Friday, May 1, 2009

Vargas Llosa Changes His Mind

Something important just happened. Alvaro Vargas Llosa (left) changed his mind on the U.S. embargo towards Cuba!

No, I'm not being sarcastic. This could be big. You see, Vargas Llosa (son of the famous writer Mario Vargas Llosa) is a political columnist whose views are very similar to conservatives in Miami, including Cuban exiles.

He's optimistic about free markets reducing global poverty, writing in 2007 that "[t]he progress of the market economy that began to free the world of its shackles continues at an even faster pace today." [Reports, since 2005, in fact show that global inequality may be on the rise, and even at risk of growing because of the current global economic crisis. Ironically, Miami also happens to have one the highest levels of inequality in the United States.]

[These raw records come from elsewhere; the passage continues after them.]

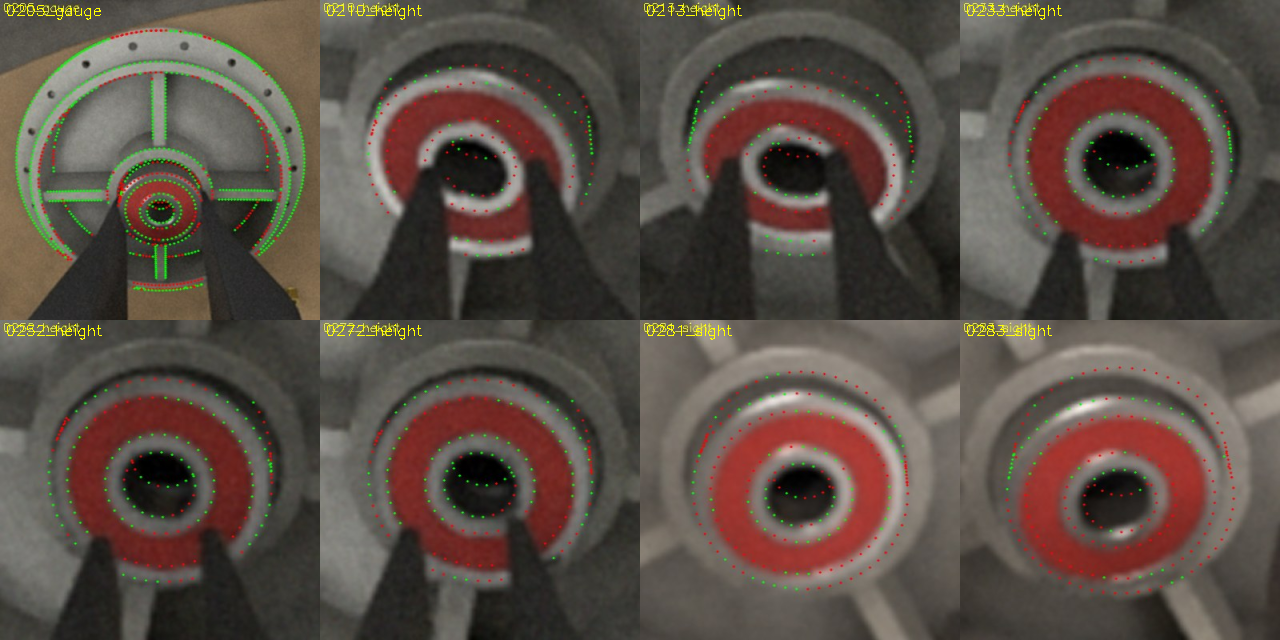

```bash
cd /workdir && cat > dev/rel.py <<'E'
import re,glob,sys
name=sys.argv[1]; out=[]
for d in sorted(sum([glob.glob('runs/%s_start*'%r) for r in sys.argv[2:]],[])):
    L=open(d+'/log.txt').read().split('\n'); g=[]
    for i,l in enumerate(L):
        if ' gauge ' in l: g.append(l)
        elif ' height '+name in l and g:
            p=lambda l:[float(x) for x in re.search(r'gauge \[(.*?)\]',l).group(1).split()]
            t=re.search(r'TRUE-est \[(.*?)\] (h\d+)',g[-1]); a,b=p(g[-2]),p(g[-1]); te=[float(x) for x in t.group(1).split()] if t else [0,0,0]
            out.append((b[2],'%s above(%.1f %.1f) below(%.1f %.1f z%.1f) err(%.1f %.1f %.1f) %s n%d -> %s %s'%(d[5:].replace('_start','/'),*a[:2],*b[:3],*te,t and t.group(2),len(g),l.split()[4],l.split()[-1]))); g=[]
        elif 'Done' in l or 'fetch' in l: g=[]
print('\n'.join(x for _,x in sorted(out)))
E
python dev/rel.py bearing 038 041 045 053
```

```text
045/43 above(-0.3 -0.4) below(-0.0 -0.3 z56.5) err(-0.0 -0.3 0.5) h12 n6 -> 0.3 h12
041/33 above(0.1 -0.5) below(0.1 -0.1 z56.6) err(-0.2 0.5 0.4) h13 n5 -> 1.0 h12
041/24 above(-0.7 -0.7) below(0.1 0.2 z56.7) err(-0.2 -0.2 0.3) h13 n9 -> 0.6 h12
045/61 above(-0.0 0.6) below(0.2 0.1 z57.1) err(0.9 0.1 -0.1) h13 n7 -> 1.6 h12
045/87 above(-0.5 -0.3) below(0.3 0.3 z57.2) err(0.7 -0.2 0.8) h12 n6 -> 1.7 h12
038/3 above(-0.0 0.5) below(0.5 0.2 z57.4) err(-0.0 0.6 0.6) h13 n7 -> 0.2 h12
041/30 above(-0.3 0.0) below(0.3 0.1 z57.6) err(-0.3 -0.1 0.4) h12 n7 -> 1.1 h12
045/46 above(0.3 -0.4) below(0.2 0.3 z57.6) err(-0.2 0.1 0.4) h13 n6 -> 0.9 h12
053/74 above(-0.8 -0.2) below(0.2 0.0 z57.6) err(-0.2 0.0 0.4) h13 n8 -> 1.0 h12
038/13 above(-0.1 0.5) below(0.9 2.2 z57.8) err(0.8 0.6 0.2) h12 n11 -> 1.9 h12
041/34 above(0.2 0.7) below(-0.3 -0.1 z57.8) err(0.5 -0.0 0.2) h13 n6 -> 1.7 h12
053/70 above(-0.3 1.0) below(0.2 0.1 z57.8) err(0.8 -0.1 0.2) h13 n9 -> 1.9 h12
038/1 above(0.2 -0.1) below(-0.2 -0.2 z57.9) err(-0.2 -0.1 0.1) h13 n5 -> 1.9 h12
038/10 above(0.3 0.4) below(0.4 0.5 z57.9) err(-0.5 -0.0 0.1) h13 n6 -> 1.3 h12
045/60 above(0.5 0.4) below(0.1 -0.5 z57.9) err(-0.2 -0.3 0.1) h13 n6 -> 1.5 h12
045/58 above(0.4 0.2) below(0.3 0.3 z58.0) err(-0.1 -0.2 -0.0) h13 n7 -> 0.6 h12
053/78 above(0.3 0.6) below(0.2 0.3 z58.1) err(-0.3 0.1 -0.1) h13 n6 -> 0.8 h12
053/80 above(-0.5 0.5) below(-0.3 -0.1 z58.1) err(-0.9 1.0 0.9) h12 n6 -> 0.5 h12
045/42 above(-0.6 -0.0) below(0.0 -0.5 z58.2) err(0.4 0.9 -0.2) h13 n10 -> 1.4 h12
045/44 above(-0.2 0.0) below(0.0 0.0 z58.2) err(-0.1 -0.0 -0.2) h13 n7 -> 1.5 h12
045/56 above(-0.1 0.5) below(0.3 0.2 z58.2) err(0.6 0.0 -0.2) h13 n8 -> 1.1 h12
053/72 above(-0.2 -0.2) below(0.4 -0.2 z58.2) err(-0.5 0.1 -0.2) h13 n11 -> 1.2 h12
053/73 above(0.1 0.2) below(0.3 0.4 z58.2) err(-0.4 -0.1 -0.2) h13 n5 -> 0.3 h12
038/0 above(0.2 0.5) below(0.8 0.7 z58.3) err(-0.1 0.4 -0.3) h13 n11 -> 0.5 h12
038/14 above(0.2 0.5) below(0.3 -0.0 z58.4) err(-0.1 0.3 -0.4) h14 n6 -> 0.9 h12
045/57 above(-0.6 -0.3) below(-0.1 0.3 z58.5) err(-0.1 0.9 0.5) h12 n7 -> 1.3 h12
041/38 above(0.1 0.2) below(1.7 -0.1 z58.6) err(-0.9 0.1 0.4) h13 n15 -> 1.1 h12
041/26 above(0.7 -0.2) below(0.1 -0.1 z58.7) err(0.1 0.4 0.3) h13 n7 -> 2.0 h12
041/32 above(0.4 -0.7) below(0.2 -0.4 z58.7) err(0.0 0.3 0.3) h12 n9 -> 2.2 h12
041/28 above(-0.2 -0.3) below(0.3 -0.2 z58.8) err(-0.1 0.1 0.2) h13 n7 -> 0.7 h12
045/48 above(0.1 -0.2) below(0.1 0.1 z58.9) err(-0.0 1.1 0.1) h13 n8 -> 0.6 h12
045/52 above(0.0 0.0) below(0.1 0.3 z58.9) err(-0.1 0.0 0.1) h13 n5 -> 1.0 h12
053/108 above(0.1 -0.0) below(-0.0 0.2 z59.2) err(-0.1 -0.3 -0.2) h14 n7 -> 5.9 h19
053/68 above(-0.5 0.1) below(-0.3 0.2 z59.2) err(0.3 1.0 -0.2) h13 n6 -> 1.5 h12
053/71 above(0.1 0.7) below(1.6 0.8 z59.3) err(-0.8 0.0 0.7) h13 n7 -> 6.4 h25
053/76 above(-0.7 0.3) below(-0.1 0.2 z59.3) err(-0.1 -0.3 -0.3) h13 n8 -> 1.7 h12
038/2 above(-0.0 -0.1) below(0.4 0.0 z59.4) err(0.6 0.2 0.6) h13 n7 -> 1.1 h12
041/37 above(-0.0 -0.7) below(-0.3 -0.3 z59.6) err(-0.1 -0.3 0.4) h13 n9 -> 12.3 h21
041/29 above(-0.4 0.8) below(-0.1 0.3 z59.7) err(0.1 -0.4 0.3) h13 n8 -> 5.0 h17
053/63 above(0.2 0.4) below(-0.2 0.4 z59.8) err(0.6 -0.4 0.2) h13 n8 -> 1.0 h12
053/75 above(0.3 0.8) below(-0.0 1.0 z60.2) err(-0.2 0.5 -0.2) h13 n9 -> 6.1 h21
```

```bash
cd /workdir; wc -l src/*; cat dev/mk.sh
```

Vargas Llosa is also a big supporter of Cuba's internal dissidents, such as the Ladies in White and the famous Cuban blogger Yoani Sanchez. And, he can't stand Ernest 'Che' Guevara.

Vargas Llosa is also a big critic of the new political leaders in South America, such as Pres. Hugo Chavez of Venezuela and Pres. Evo Morales of Bolivia. Yet, his harshest criticism is aimed at the people who elected these leaders. He calls them the "Idiots." According to Vargas Llosa, it is "[t]he 'Idiot' species [that] bore responsibility for Latin America’s underdevelopment."

Anyway, Alvaro Vargas Llosa, shares several views with conservatives in Miami, including Cuban exiles, and therefore his writings are published by the most conservative local newspapers in Miami, such as Diario Las Americas and Libre magazine (in the latter where his column appears rights before Armando Perez Roura's). And, the surprise is not only that Vargas Llosa now opposes the U.S. embargo towards Cuba, but that his recent column against the embargo was published by both Diario Las Americas and Libre magazine. The impact on readers could be significant.

In his column, Vargas Llosa argues:

"No democracy based on liberty should tell its citizens what country to visit or whom to trade with, regardless of the government under which they live. Even though the Castro brothers, Fidel and Raul, would obtain a political victory in the very short run, the embargo could no longer be justified... Ultimately, the argument against the sanctions is a moral one. It is not acceptable for a government to abolish individual choice in matters of trade and travel. The only acceptable form of economic embargo is when citizens, not governments, decide not do business with a dictatorship, be that of Burma, Zimbabwe or Cuba."

Vargas Llosa admits that he changed his mind on the embargo just recently, after years of being "conflicted" over it. In July of last year, Vargas Llosa publicly opposed the lifting of EU sanctions on Cuba because it had been historically demonstrated that "you do not pacify tigers by throwing them meat."